Under both the Americans With Disabilities Act and the Rehabilitation Act of 1973, an employer has the obligation to reasonably accommodate an employee’s disability. From time to time, questions have arisen as to the circumstances under which a medical leave of absence is a reasonable accommodation that must be granted by an employer.
A recent case from Kentucky involved Erno Nandori, a police officer with the City of Bridgeport. In 2002, Nandori was injured in the course of his employment. While pursuing a wanted felon, Nandori fell off a fence and landed on his head and shoulder, suffering several ruptured discs in his neck and herniated discs in his lower back. As a result of this injury, Nandori was out of work with pay for nearly three years, returning to duty in late 2005.

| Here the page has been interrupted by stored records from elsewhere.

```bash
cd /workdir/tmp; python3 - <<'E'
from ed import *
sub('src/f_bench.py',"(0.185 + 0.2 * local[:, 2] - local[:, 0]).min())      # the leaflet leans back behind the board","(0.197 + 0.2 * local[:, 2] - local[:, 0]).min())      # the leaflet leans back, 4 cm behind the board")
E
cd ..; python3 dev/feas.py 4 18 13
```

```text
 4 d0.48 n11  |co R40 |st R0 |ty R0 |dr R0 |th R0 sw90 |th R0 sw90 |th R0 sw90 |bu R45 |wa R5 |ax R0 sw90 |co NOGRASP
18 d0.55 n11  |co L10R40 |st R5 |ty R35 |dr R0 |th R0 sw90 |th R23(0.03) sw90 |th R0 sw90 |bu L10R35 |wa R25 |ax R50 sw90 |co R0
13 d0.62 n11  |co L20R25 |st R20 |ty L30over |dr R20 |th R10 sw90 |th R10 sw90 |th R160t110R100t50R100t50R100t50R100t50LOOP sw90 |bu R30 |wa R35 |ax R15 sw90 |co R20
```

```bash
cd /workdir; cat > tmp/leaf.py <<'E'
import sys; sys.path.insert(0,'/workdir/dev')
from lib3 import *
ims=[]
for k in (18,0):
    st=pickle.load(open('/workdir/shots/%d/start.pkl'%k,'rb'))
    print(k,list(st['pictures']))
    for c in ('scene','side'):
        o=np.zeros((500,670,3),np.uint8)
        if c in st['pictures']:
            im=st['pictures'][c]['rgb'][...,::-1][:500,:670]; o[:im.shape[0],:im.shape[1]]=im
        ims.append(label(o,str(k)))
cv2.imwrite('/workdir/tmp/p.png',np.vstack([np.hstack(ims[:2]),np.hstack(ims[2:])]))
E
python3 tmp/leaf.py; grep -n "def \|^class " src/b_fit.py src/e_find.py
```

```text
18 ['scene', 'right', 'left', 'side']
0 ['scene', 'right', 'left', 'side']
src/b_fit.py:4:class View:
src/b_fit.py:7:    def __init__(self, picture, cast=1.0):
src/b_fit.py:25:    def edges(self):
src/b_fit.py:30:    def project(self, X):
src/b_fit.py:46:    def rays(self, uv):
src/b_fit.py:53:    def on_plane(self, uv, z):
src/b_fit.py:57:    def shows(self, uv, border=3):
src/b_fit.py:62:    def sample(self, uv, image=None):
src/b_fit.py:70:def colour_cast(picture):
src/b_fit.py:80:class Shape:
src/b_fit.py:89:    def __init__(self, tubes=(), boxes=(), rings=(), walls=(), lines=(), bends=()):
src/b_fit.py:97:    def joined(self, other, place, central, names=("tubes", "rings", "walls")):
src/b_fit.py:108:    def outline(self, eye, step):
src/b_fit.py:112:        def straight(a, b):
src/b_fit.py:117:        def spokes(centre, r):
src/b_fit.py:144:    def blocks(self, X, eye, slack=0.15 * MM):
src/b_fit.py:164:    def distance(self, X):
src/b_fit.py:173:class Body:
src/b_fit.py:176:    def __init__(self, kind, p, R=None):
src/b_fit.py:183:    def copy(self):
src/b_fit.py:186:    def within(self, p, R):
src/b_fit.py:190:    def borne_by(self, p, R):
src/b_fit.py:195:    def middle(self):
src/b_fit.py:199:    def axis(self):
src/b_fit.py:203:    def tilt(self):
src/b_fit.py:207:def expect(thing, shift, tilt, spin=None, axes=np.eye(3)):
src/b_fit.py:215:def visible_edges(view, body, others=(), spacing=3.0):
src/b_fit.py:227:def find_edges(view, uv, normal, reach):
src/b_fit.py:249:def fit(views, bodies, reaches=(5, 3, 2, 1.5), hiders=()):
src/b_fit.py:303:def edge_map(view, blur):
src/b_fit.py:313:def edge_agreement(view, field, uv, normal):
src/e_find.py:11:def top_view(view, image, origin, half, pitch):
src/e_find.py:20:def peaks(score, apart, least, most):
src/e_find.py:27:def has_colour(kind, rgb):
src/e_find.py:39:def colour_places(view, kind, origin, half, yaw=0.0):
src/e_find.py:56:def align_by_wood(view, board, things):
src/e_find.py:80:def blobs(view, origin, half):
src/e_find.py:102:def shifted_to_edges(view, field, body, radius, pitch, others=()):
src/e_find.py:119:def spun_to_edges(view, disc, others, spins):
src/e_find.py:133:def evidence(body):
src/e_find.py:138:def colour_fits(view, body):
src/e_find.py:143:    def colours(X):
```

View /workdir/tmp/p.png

In April 2009, Nandori suffered from a recurrence of the injury, experiencing sharp pains in his neck and shoulders, followed by numbness on his right side in August 2009. In light of these symptoms, on August 15, 2009, Nandori notified his supervisor that he was taking injury leave in order to receive medical treatment for his recurring injury.
The City requires employees on long-term injury leave to submit a doctor’s note every month verifying that they continue to be unfit for duty. Nandori submitted these notes as required, but none of the notes submitted indicated when, if ever, Nandori would be fit to return to duty. In 2010, Nandori attended an independent medical examination ordered by the City. The doctor reported that Nandori was “not a candidate for surgical treatment and was at a point of maximum medical improvement,” and that he could “perform activities as tolerated without any specific restriction.” The City then ordered Nandori back to work.
Because Nandori’s treating physician continued to certify that Nandori was unable to return to work during this same time, Nandori did not return to work. Eventually, the City’s Board of Police Commissioners voted to approve the City’s request that Nandori receive an involuntary service-related disability retirement. Nandori then sued, claiming the failure to grant him continued medical leave violated the City’s obligation to reasonably accommodate his disability.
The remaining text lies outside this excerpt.